Microscopic Attention: Poem-making and Molecular Change
Come understand poetry as a molecular-scale process of care and conservation in the face of climate change with poet Éireann Lorsung!
Reservations
Not Required
Pricing
- Suggested Donation: $5.00
Location
Mather Auditorium


Climate change demands immediate and large-scale responses—responses at the scale of policy, government, and institutional life. But poetry works at a completely different scale: the scale of the syllable and of the changing light on winter afternoons. How and why might we understand poetry as a molecular-scale process of care and conservation in the face of climate and other catastrophes? And why might we take heart from this understanding?

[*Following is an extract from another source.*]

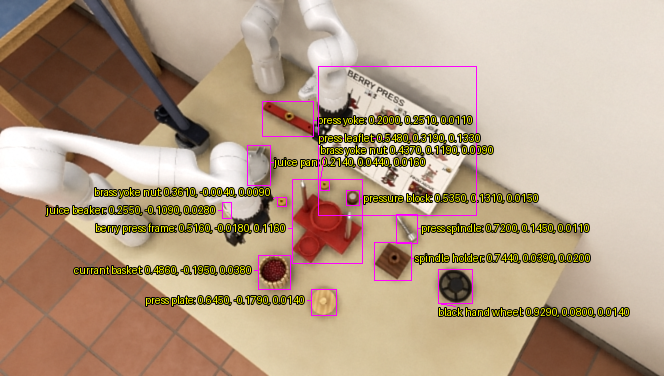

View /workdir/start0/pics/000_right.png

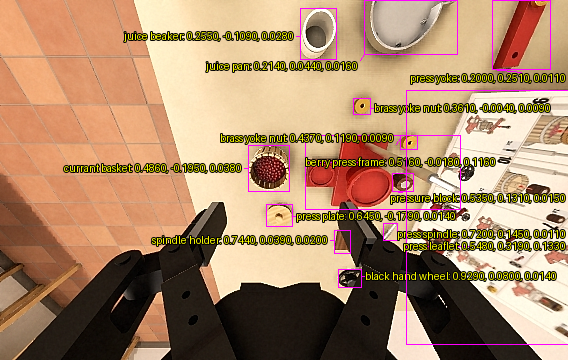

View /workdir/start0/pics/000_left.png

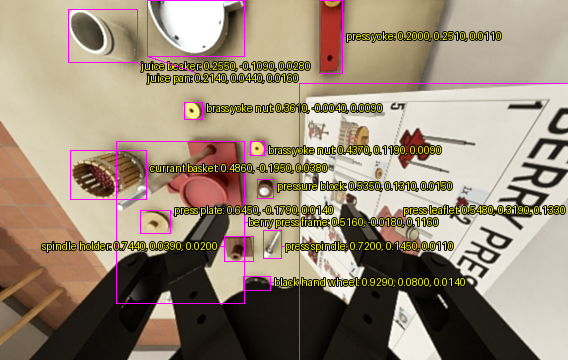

Poets can't "change the world" in the way policymakers can, and poetry is not often received as world-changing, the way work in the hard sciences is. Nevertheless, poetry trains writers and readers in repeated attention to minute patterns, and that training can be brought to bear on the world around us, and can ground claims we make about how to live together on this planet.
As a poet, and like most people, the levers of power are out of Éireann Lorsung’s grasp—but change at the scale of the molecule is available, practical, and puts her in league with others who are working at this scale and beyond to make change. In her own work, “microscopic attention” takes the form of data (weather, temperature, appearance of plants/animals) collected through repeated walking within limited circumferences. This process allows her to formulate poetic claims about value and about beauty, and these in turn have formed her understandings of responsibility and relationship in our fragile world.
This Ted Exford Climate Stewards lecture is supported by Dave & Loretta (Exford) Hoglund.
About the Presenter
Éireann Lorsung works in a field of images, objects, movement, and texts, and especially in the overlap between printmaking and poetry. Her publications include Pattern-book (Carcanet, 2025), The Century (2020), winner of the 2021 Maine Literary Award in Poetry, Her Book (2013), and Music for Landing Planes By (2007), named a 'new and noteworthy collection' by Poets & Writers. Milkweed Editions will publish Pink Theory! in 2026. She is a 2016 NEA Fellow and held the 2025 Mary Routt Endowed Chair of Writing at Scripps College.